"I just can't!" the Princess insisted.

At first, in spite of the pleadings of both parents, she would tell them no more, but her mother kept questioning her until at last in self-defense the Princess confessed that she had a true love who came to her in the tower every afternoon in the form of a pigeon.

"He's a prince," she told them, "the son of a distant king. At present he is under an enchantment that turns him into a pigeon. When the enchantment is broken he is coming as a prince to marry me."

"My poor child!" the Queen cried. "Think no more about this Pigeon Prince! The enchantment may last a hundred years and then where will you be!"

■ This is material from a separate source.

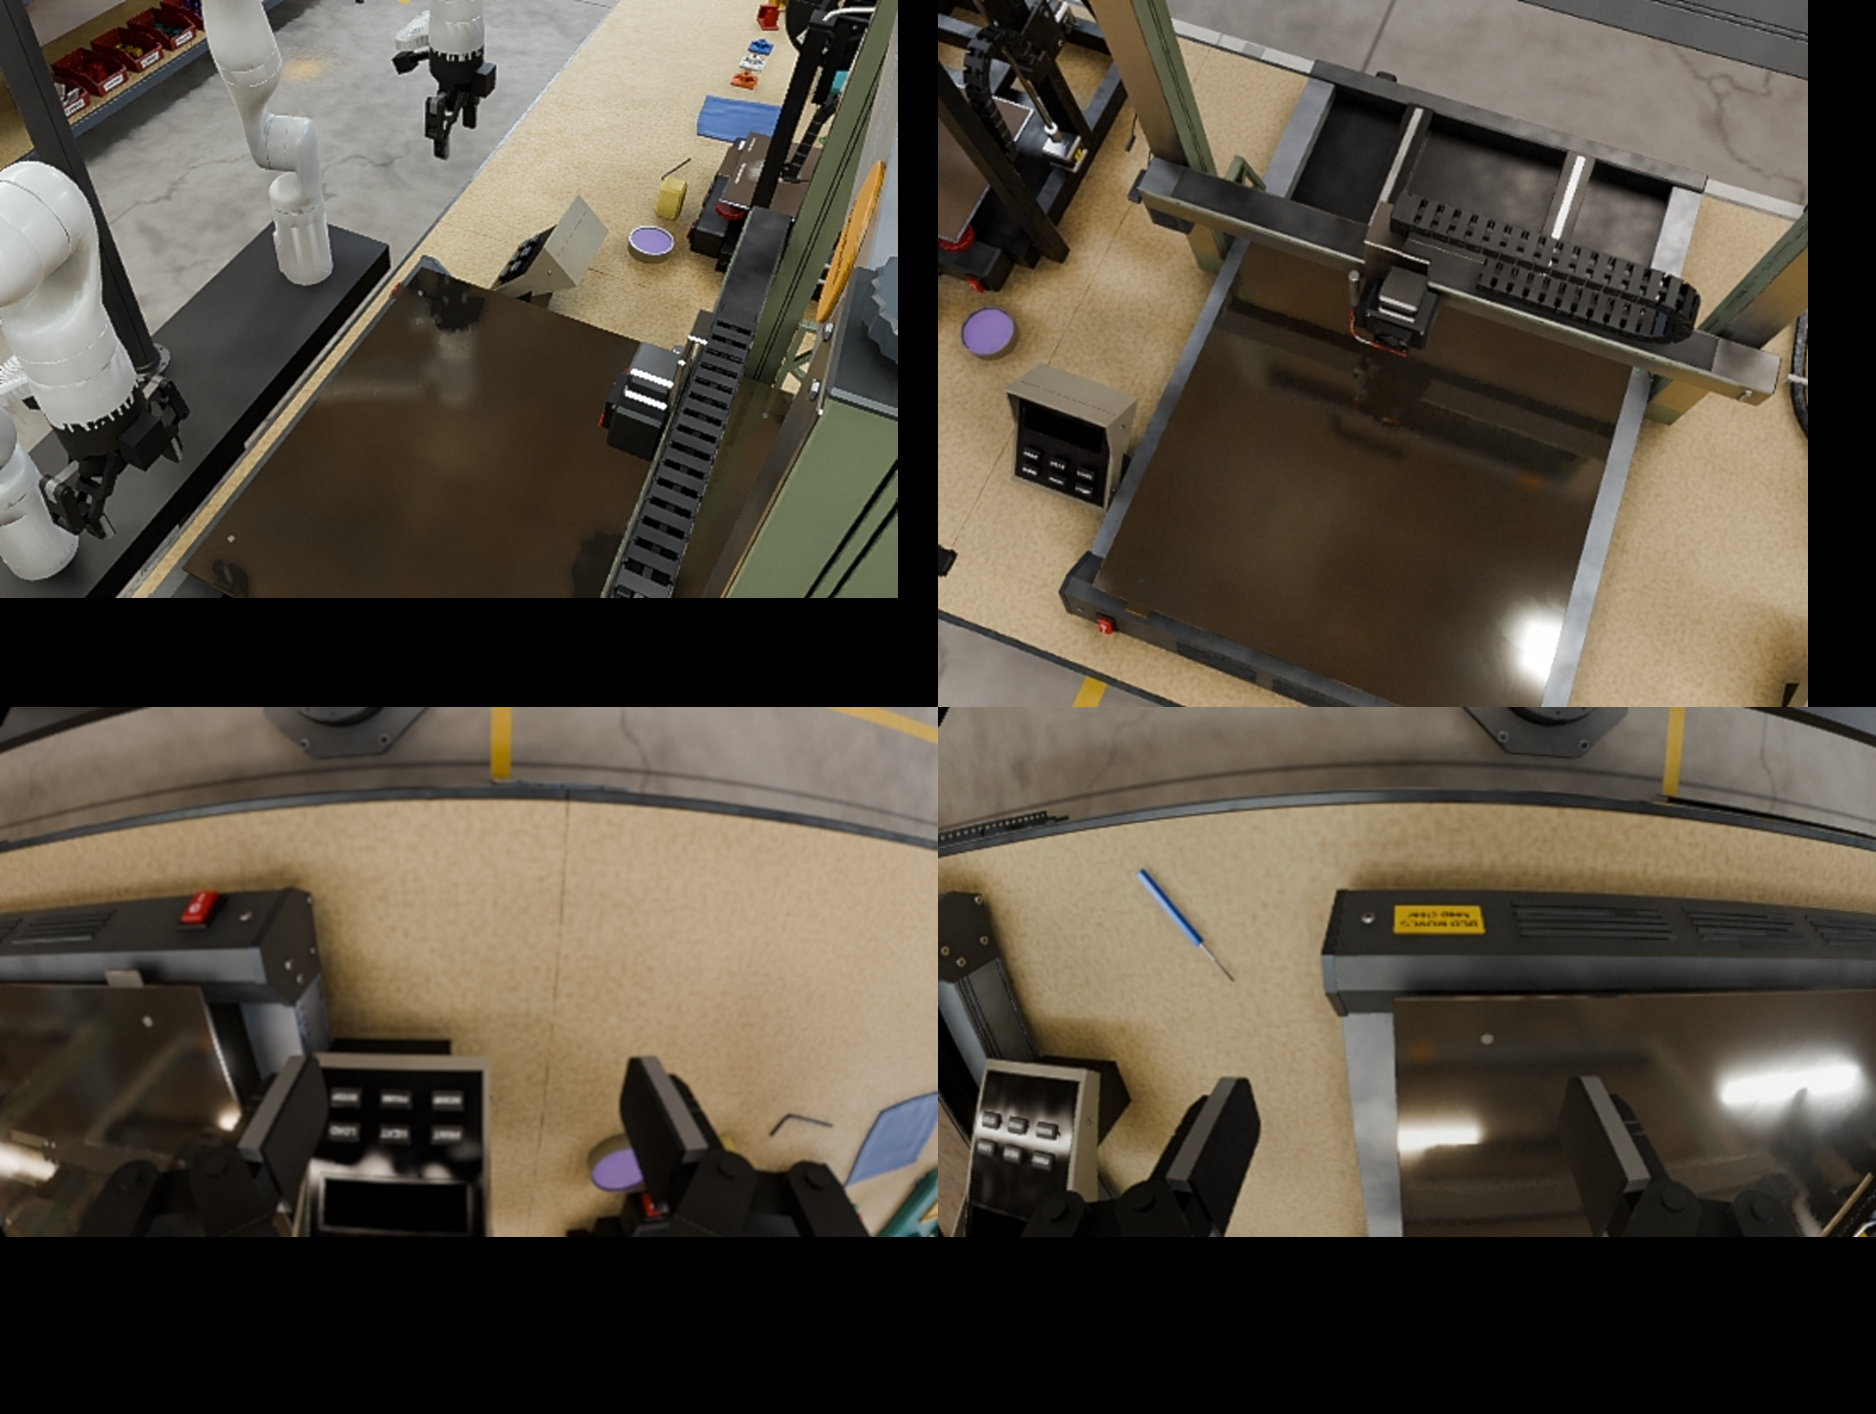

"But he is my love!" the Princess declared, "and if I can't have him I won't have any one!"

When the King found that nothing they could say would move her from this resolution, he sighed and murmured:

"Very well, my dear. If it must be so, it must be. This afternoon when your lover comes, bring him down to me that I may talk to him."

But that afternoon the Pigeon did not come. Nor the next afternoon either, nor the next, and then too late the Princess remembered his warning that if she told about him he could never come back.

So now she sat in the tower-room idle and heartbroken, reproaching herself that she had betrayed her lover and praying God to forgive her and send him back to her. And the roses faded from her cheeks and her eyes grew dull and the people about the Court began wondering why they had ever thought her the most beautiful princess in the world.